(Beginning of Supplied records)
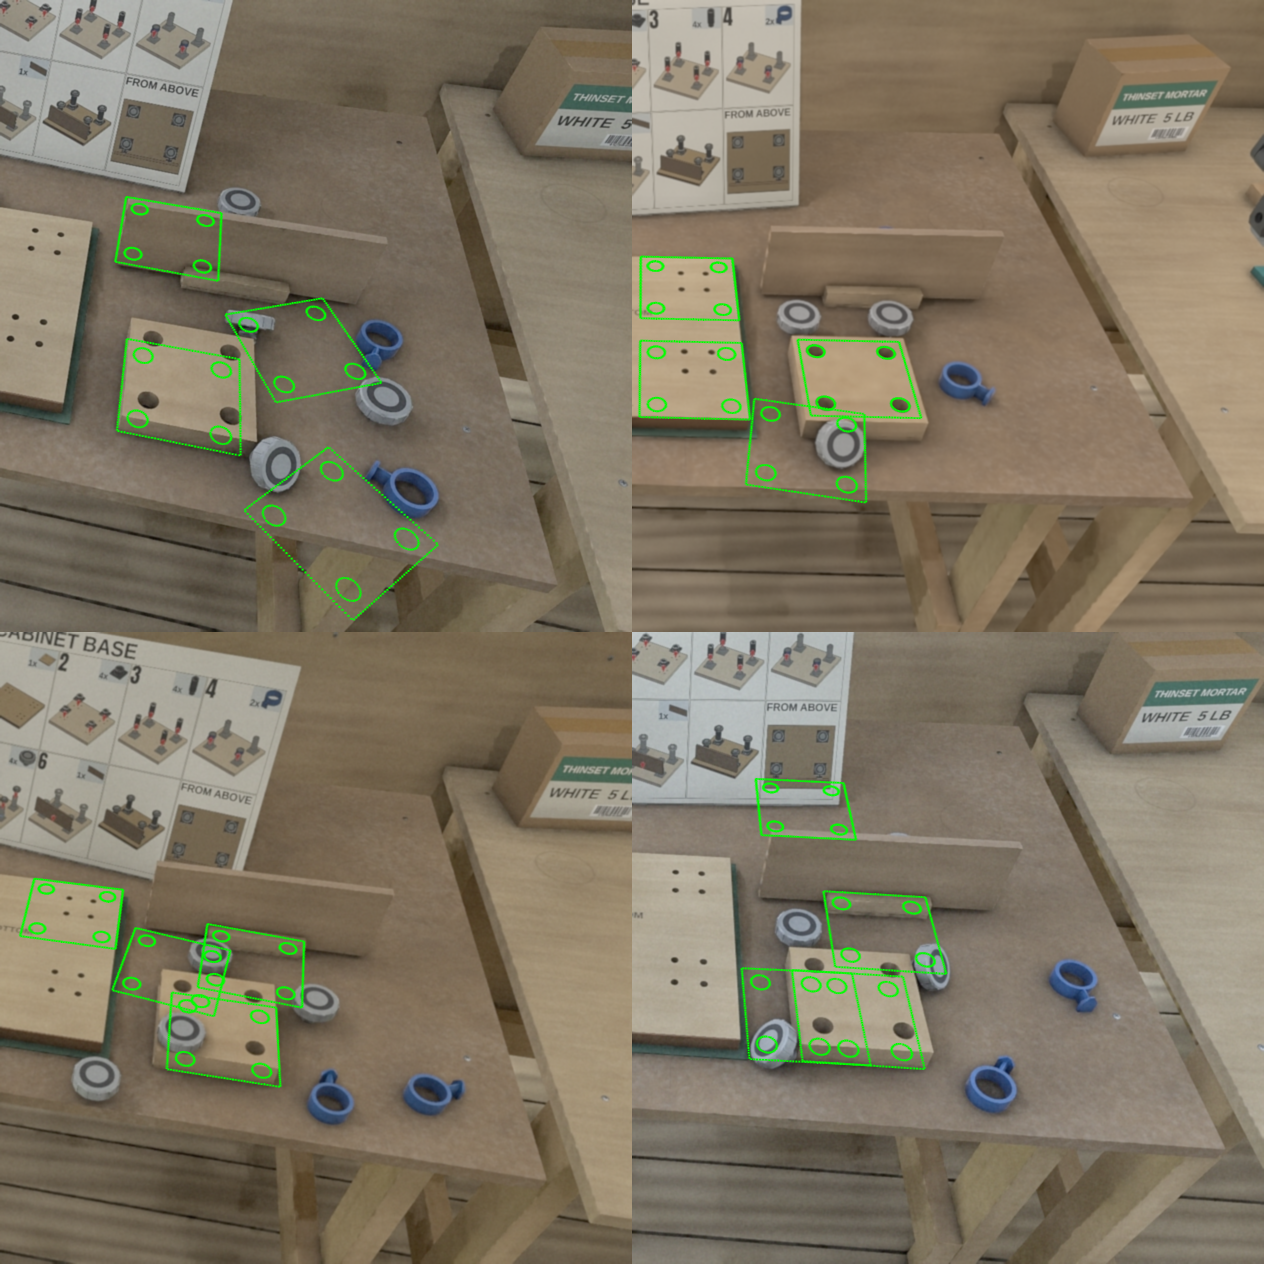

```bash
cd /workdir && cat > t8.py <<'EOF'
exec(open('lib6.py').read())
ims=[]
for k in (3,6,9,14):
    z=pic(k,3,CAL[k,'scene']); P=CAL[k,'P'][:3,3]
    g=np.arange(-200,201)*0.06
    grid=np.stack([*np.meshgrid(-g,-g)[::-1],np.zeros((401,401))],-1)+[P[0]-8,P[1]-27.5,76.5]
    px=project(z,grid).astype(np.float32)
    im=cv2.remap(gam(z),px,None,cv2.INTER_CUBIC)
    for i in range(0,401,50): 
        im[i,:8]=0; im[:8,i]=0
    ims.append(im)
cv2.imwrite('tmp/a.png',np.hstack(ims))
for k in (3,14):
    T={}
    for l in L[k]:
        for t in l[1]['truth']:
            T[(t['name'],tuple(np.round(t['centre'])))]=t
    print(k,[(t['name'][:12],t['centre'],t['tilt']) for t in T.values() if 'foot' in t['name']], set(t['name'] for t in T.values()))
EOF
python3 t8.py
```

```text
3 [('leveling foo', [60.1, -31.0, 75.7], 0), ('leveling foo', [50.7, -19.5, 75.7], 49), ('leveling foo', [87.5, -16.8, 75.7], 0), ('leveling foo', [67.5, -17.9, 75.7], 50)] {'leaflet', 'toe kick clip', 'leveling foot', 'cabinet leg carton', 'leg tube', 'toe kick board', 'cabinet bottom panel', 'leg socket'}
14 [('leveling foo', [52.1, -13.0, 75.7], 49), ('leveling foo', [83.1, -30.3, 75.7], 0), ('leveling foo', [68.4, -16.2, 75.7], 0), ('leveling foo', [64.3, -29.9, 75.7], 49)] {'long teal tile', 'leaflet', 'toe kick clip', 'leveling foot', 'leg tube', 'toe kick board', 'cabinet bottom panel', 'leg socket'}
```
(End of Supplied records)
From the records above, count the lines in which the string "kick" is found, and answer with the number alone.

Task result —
2